Für das Gesamtjahr stehe damit ein BIP-Zuwachs von 6,7% zu Buche. Die zuvor veröffentlichten PMI-Ergebnisse würden ebenfalls eine robuste Wirtschaftsaktivität signalisieren. Sowohl der CFLP PMI Manufacturing als auch der auf kleine und mittelständische Unternehmen fokussierende Caixin Index würden eine anziehende Dynamik anzeigen. Auch im Dienstleistungssegment bleibe die Stimmung freundlich. Tatsächlich sei der Servicesektor nach wie vor einer der größten Hoffnungsträger in Bezug auf den Umbau des Wachstumsmodells. Der tertiäre Sektor habe der offiziellen Statistik folgend im 4. Quartal mit 52% den größten Beitrag zur Wirtschaftsleistung geleistet und könne mit +8,3% Y/Y eine beachtliche Dynamik vorweisen.
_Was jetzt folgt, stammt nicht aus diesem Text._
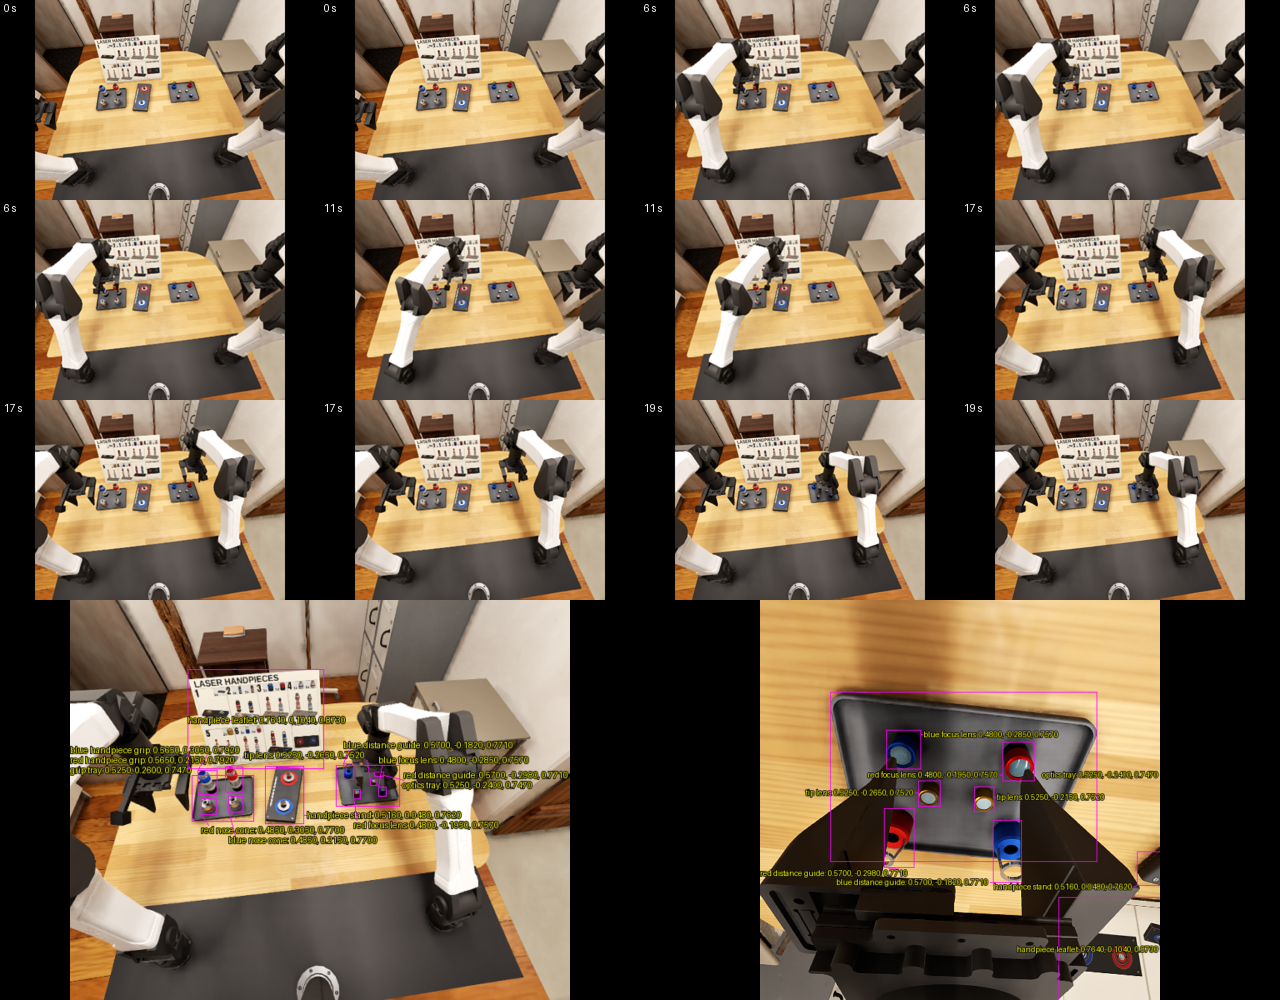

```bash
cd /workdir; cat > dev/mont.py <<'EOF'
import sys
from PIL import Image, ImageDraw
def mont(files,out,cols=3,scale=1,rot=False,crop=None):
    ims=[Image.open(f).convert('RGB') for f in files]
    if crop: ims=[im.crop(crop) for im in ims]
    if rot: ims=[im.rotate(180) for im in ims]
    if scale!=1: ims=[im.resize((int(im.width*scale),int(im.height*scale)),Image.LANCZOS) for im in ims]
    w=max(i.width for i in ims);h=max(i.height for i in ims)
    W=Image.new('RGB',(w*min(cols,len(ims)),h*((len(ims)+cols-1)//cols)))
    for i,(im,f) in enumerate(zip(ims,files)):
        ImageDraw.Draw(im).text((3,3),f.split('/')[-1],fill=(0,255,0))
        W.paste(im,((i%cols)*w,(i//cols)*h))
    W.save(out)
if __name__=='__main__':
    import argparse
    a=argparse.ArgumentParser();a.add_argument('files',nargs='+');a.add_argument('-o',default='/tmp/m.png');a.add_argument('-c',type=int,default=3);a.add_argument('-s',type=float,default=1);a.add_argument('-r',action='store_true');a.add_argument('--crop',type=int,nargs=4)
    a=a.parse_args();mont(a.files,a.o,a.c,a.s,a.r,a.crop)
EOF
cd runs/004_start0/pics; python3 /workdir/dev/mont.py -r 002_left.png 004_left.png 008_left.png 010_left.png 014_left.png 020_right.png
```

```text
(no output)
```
Die Unternehmensverschuldung bleibe für die PBOC eine Herausforderung. Der Dezember habe erneut eine stark ausgeprägte Kreditvergabe verzeichnet. Allein die neuen RMB-Darlehen hätten sich in diesem Monat auf RMB 1.040 Mrd. summiert. Dies lege den Schluss nahe, dass die aktuelle Wirtschaftsaktivität weiterhin durch eine anziehende Verschuldung erkauft werde. In Verbindung mit den Überhitzungstendenzen an den Finanzmärkten, sowie dem global anziehenden Zinsniveau, erhöhe sich - zumindest theoretisch - der Druck auf die PBOC, eine restriktivere Geldpolitik an den Tag zu legen.

Vor allem das Antasten der Leitzinsen berge schwer kalkulierbare Risiken. Ein steigendes Zinsniveau würde schließlich zu einer Belastung für die schuldengeplagten Unternehmen werden, sinkende Zinsen dürften den Kreditkanal hingegen weiter befeuern. Größter Unsicherheitsfaktor für die kommenden Wochen und Monate bleibe der weitere Kurs der neuen US-Regierung, die neben Mexiko insbesondere China im Fokus habe. Der mögliche Einfluss einer Zuspitzung der ohnehin angespannten Lage auf den chinesischen Finanzmärkten sollte nicht unterschätzt werden. Außerdem werde sich der chinesische Staatspräsident verbale Attacken nicht über alle Maßen gefallen lassen. Neben der Einführung von Schutzzöllen könnte auch der RMB zur Gegenwehr herangezogen werden, was eine spürbare Abwertung der chinesischen Währung nicht ausschließt. (30.01.2017/alc/a/a)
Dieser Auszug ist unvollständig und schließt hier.